靈素這時在陳傳的耳畔說:“先生,我檢索所有持羅伽多出名的格鬥家,唯有一個人符合他所說的條件。
薩奎塔摩·達瑪尼。
不過如果是這個人,那應該已經二十二歲了,他所表現出來的外貌,遠遠低於這個年齡。

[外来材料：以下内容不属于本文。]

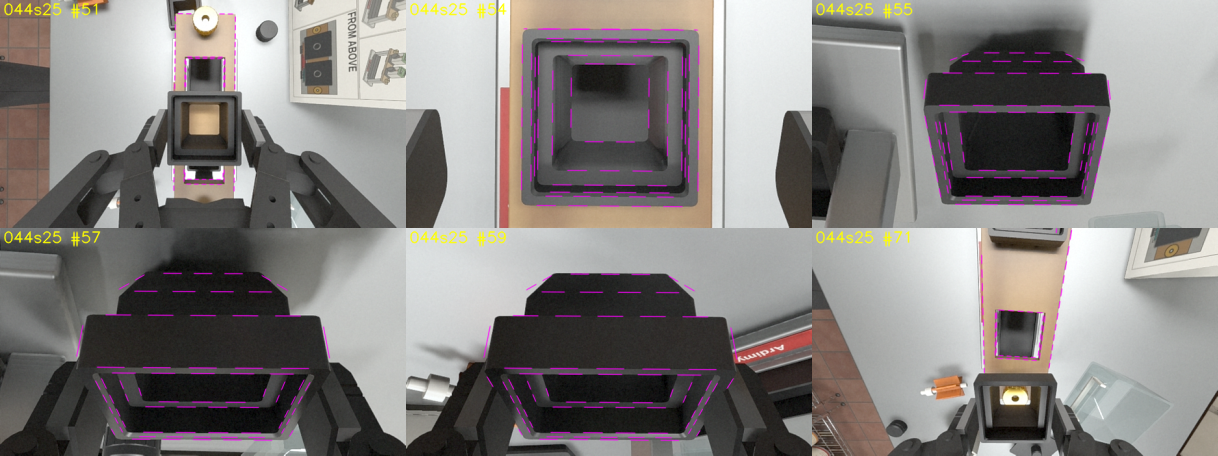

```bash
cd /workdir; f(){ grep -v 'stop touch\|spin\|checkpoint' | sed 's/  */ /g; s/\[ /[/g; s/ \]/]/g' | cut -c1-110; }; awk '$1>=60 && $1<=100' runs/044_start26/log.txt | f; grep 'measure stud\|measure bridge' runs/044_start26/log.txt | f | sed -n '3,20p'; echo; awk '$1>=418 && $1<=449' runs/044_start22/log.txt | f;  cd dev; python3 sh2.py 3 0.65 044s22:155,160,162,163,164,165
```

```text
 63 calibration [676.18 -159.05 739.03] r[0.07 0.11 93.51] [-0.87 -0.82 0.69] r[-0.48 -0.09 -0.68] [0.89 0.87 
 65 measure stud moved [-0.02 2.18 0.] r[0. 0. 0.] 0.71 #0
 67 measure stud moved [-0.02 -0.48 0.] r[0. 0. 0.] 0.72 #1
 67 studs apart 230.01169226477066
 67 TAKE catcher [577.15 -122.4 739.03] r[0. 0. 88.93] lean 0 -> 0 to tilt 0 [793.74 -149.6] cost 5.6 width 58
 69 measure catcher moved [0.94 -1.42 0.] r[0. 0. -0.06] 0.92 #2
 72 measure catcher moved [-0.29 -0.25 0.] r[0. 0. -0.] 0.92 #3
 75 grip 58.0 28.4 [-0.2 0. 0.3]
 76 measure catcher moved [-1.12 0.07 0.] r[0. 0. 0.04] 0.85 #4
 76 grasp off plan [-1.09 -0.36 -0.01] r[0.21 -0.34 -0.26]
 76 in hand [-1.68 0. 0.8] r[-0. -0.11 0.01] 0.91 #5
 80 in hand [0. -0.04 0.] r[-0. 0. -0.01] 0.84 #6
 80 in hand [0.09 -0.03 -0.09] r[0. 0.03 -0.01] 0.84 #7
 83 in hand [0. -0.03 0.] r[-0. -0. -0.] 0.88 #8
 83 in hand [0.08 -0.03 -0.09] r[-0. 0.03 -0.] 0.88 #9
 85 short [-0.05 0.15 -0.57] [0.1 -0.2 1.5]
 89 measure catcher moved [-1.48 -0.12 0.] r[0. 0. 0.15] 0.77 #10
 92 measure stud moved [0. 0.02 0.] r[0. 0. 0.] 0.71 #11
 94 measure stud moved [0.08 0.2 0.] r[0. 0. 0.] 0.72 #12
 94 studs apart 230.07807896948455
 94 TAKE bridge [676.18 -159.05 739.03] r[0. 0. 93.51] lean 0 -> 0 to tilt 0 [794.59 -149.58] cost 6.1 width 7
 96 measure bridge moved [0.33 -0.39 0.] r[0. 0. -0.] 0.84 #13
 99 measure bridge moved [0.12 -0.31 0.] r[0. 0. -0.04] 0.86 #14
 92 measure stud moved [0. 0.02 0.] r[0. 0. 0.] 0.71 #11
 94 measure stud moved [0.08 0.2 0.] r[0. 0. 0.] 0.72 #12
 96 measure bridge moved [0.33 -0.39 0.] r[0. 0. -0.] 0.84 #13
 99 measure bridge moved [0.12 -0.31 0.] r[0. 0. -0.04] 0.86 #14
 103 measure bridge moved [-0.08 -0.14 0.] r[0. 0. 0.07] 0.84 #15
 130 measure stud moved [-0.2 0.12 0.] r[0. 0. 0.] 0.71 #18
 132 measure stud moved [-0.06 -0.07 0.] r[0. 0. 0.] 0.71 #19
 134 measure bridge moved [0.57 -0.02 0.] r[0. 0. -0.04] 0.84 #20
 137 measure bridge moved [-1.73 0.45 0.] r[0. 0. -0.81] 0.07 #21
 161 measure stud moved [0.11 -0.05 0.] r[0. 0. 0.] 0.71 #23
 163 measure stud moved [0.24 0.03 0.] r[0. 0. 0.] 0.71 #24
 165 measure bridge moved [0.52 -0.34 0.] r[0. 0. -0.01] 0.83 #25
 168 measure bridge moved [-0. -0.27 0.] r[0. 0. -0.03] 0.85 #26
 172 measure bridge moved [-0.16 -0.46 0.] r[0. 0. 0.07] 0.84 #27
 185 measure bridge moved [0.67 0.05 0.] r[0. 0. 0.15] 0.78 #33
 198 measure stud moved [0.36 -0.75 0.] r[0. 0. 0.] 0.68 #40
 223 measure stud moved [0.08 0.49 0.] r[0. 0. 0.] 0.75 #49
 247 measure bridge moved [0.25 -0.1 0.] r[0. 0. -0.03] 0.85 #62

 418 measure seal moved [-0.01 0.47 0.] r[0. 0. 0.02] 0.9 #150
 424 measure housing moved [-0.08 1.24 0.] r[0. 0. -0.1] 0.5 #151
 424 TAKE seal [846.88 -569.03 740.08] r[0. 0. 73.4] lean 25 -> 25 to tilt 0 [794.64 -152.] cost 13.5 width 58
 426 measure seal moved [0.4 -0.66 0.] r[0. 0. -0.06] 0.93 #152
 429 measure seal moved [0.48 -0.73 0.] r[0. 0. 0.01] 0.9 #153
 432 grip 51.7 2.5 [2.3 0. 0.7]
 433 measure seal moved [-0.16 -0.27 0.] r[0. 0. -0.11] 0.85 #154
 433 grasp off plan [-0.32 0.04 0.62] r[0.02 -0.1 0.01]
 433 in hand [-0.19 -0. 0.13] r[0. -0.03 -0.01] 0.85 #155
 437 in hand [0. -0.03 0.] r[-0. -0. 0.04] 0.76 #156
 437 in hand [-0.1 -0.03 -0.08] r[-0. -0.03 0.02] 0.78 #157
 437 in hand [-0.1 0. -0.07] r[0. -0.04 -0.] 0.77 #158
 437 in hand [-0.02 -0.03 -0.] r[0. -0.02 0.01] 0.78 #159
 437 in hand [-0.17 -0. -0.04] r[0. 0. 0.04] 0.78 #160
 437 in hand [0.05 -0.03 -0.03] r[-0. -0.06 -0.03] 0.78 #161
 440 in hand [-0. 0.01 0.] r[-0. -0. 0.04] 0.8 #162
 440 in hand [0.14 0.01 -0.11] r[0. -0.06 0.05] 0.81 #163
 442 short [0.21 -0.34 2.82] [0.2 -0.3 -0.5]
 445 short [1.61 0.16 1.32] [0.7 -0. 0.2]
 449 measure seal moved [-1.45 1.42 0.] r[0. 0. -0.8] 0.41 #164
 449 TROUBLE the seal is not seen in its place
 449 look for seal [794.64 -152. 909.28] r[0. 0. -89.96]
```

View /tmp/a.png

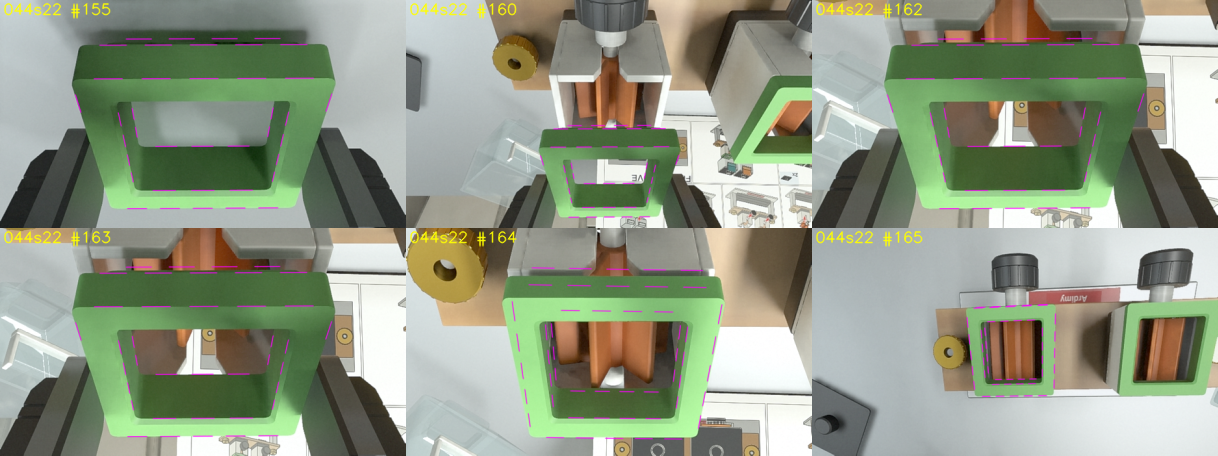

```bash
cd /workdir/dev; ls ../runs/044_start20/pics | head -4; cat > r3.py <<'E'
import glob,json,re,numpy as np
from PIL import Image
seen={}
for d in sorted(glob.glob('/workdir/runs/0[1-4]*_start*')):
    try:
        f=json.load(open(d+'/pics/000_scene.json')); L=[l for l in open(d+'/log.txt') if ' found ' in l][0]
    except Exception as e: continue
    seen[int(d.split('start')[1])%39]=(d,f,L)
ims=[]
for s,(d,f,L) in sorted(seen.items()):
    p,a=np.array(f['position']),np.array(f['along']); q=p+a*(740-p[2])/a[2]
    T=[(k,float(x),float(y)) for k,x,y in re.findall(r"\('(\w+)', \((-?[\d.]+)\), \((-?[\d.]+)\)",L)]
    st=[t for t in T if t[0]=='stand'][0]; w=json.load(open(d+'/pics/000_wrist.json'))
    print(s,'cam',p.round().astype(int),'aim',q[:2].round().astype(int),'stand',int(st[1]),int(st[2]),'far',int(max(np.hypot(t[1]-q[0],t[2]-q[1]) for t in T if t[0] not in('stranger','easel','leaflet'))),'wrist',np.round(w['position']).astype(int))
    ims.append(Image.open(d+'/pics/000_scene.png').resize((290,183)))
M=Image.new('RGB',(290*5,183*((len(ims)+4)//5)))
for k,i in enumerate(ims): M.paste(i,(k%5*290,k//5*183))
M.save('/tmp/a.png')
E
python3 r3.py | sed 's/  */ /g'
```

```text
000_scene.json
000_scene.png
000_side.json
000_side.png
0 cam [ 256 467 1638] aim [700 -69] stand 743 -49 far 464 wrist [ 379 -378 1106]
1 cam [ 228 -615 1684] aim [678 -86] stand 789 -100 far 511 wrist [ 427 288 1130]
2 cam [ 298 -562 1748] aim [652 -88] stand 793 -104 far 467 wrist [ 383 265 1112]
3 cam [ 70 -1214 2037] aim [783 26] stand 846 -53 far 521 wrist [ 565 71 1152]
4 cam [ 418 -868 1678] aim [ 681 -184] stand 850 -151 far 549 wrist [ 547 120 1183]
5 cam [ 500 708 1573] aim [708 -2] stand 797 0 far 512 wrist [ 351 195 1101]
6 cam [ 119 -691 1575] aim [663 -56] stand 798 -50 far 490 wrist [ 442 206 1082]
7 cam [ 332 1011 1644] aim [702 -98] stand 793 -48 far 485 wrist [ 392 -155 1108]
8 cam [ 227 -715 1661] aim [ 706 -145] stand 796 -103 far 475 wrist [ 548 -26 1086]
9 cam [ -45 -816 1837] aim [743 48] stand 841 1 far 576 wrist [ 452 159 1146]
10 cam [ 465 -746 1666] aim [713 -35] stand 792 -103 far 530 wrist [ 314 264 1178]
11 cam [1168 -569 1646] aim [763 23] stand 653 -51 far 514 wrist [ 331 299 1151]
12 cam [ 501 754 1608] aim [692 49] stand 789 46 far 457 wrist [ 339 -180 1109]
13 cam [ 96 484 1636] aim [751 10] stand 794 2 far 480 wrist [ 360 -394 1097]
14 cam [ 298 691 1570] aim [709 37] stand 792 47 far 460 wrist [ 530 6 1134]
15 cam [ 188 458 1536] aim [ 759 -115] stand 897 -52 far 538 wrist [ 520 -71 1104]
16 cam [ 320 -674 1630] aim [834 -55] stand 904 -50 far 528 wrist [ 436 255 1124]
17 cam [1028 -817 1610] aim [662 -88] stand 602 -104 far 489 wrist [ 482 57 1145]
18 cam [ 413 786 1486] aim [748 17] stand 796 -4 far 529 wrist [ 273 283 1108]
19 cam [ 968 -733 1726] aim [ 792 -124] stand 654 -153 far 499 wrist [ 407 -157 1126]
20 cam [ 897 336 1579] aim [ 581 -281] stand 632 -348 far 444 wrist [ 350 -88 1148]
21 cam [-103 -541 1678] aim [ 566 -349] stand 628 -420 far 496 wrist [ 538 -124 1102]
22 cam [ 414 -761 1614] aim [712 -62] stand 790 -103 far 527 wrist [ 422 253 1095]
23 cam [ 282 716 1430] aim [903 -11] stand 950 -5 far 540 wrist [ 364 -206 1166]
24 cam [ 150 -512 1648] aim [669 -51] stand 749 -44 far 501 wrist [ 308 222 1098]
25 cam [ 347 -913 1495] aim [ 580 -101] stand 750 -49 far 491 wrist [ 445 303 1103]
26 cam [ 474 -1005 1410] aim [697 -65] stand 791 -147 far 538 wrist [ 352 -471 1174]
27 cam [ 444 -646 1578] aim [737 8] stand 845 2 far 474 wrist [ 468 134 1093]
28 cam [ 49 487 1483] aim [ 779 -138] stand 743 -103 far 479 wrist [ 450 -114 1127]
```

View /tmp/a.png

”
陳傳看著界憑上顯示,能在十八歲這個年紀就成為格鬥家,放在整個世界來看,都找不出多少來,的確才能出眾。
不過哪怕資源這些東西可以從彆的渠道獲得,一些格鬥修行上的知識也不是憑空就能產生,這應該是背後有著其他原因。
他看向對方說:“我如果推斷的不錯,你在很早之前應該就與那位妖魔之主有所溝通了吧?”
薩奎塔摩有些意外的看向他,的確是這樣,他在九歲那年就與妖魔有所接觸了,並且對麵還派了一個由妖魔附體的老師來專門指點他,幫助他成長。
隻是除了自己冇人知道這位存在,這位在他成長過程中從來冇有出手幫助過他一次。
他這一路走來,與許多危險的強敵對戰過,有好幾回陷入了絕境,也幸好他靠自己的才能和稟賦硬挺了過來,如果那時候死了那就是真死了。
他從貧民窟走出來,再到走上正式拳壇,將那些所謂的天才全部打倒在地,全是靠著他自己一步步走出來的。
他今天所具備的一切格鬥能力,都是他自身磨練並領悟出來的。
而不是依靠什麼其他的力量,所以哪怕妖魔與他融合為一,他也要做自己身體的主人。
這一次,他不等陳傳攻過來,就主動衝向了陳傳,還未靠近,手中黑色的煙火就隔空衝了上來。
陳傳迎麵一拳打了出去,這一拳他用的陳必同的弦空勁,因為這樣的勁力破壞力大,又純粹直接,最適合用來正麵迎敵。
兩股勁力在空中率先交彙,隻是接觸到那股黑霧之後,碰觸到的弦空勁的勁力竟然憑空消失。
而薩奎塔摩嘴角翹起,露出一絲獰惡,拳勁一寸寸將上麵的弦空勁吞冇,隨後朝著陳傳頭顱的砸來。